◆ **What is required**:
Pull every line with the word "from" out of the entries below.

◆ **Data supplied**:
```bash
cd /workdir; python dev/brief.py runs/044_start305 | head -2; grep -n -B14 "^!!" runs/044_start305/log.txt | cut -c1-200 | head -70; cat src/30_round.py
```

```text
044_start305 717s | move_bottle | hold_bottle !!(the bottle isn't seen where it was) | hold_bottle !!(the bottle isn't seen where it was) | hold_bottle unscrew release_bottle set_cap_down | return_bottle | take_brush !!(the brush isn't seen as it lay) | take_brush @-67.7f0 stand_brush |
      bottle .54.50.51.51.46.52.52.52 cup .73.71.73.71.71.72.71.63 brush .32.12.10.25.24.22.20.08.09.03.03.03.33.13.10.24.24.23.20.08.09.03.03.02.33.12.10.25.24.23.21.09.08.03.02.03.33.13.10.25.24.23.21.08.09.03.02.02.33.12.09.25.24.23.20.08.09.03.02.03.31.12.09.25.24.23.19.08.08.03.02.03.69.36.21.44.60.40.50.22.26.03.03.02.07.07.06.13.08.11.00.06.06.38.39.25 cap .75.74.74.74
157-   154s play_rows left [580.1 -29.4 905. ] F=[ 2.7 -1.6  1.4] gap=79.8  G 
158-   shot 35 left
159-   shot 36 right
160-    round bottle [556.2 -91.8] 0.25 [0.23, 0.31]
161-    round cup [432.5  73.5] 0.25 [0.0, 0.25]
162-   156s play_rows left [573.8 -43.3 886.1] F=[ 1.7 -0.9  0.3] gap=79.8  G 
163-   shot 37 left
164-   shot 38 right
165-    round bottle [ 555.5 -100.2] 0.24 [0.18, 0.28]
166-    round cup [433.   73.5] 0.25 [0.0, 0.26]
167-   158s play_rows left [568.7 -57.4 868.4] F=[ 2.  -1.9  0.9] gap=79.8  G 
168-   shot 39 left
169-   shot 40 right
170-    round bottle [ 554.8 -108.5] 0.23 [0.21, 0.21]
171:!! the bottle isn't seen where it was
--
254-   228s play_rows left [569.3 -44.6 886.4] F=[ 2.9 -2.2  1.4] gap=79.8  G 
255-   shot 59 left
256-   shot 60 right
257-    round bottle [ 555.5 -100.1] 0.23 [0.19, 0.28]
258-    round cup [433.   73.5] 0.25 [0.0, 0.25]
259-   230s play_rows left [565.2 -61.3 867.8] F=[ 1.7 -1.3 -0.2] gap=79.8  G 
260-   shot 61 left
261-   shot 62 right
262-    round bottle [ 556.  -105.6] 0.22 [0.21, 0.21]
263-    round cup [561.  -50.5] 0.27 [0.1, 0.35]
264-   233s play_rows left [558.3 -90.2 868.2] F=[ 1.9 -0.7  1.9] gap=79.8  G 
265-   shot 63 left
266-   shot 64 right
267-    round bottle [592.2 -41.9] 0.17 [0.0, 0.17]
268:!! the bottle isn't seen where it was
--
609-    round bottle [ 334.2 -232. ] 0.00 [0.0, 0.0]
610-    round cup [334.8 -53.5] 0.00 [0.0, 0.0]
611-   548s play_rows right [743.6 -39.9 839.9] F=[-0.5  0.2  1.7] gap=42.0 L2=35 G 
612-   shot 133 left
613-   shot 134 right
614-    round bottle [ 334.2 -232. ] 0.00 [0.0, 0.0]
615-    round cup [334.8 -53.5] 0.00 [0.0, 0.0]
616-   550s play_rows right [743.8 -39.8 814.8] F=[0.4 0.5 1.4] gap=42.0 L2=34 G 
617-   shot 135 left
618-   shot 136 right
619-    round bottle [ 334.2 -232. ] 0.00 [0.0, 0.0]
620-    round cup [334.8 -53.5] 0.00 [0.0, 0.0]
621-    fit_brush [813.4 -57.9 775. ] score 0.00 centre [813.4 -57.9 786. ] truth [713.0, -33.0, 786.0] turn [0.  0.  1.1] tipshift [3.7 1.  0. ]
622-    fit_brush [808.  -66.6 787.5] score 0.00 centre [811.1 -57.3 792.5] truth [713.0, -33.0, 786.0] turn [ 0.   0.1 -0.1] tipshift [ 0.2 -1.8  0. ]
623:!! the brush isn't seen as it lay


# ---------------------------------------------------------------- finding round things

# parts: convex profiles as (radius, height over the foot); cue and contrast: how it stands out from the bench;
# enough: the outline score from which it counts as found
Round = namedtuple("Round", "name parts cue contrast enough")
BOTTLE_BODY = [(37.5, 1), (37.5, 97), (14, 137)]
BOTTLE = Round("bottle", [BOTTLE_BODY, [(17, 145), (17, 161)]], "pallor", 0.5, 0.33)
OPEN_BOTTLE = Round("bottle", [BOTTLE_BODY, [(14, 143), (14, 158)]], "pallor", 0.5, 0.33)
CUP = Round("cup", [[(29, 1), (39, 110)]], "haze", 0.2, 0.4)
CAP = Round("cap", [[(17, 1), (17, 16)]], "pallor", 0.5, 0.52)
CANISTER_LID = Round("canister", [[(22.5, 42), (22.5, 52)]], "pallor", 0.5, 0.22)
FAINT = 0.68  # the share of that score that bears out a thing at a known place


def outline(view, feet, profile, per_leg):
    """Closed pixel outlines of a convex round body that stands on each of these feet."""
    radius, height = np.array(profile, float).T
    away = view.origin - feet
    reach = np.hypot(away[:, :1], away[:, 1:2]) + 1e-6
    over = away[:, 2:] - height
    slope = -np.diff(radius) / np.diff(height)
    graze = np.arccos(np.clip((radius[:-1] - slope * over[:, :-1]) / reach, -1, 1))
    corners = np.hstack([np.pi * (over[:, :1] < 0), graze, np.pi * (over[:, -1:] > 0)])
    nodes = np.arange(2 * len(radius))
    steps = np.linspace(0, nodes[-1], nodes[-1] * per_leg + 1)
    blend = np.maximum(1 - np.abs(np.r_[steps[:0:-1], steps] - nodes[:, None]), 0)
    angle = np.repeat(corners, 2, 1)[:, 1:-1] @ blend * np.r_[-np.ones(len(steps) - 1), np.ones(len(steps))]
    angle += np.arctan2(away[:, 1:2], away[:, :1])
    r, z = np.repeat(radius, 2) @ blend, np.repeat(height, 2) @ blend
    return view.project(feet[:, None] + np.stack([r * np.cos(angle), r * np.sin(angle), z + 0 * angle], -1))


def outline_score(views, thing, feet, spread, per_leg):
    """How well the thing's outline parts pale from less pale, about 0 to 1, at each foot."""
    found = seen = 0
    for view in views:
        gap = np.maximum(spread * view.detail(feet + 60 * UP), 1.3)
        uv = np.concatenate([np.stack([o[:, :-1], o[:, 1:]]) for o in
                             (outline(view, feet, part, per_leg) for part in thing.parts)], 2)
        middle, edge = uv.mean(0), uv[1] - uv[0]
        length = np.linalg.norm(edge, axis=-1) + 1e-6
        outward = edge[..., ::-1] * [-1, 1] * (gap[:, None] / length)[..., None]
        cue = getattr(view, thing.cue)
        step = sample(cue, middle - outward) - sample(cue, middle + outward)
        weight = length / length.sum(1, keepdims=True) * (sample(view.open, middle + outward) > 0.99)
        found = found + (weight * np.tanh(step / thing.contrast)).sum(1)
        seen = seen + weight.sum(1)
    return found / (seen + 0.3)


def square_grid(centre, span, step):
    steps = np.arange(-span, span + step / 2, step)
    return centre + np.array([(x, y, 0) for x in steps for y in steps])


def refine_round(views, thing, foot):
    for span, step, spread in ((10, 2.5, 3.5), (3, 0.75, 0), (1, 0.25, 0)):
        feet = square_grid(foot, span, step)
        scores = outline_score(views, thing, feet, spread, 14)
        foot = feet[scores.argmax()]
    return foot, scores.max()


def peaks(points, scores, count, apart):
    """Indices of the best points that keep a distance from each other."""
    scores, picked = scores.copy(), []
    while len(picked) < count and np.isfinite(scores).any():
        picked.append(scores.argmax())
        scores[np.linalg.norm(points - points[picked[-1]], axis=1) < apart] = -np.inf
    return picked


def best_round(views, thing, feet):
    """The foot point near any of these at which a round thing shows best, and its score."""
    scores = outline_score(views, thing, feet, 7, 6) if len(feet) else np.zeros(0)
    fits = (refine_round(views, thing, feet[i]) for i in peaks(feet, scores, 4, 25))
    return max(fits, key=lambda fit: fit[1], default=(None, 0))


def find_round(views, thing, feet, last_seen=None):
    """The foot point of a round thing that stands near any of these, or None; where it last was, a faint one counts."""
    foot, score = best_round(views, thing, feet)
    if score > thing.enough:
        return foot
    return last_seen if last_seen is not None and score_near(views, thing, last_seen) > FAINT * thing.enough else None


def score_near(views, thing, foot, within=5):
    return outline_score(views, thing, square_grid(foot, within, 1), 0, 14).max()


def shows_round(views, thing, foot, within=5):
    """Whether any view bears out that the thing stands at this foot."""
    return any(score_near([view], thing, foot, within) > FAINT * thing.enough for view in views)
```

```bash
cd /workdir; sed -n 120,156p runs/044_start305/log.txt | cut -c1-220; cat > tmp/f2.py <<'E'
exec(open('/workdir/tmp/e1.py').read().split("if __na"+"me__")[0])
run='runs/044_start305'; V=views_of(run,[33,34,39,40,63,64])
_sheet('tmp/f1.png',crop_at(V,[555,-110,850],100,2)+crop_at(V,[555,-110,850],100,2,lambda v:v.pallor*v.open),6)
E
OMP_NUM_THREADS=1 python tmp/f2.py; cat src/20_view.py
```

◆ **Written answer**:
# parts: convex profiles as (radius, height over the foot); cue and contrast: how it stands out from the bench;
# enough: the outline score from which it counts as found
    """How well the thing's outline parts pale from less pale, about 0 to 1, at each foot."""
    """Indices of the best points that keep a distance from each other."""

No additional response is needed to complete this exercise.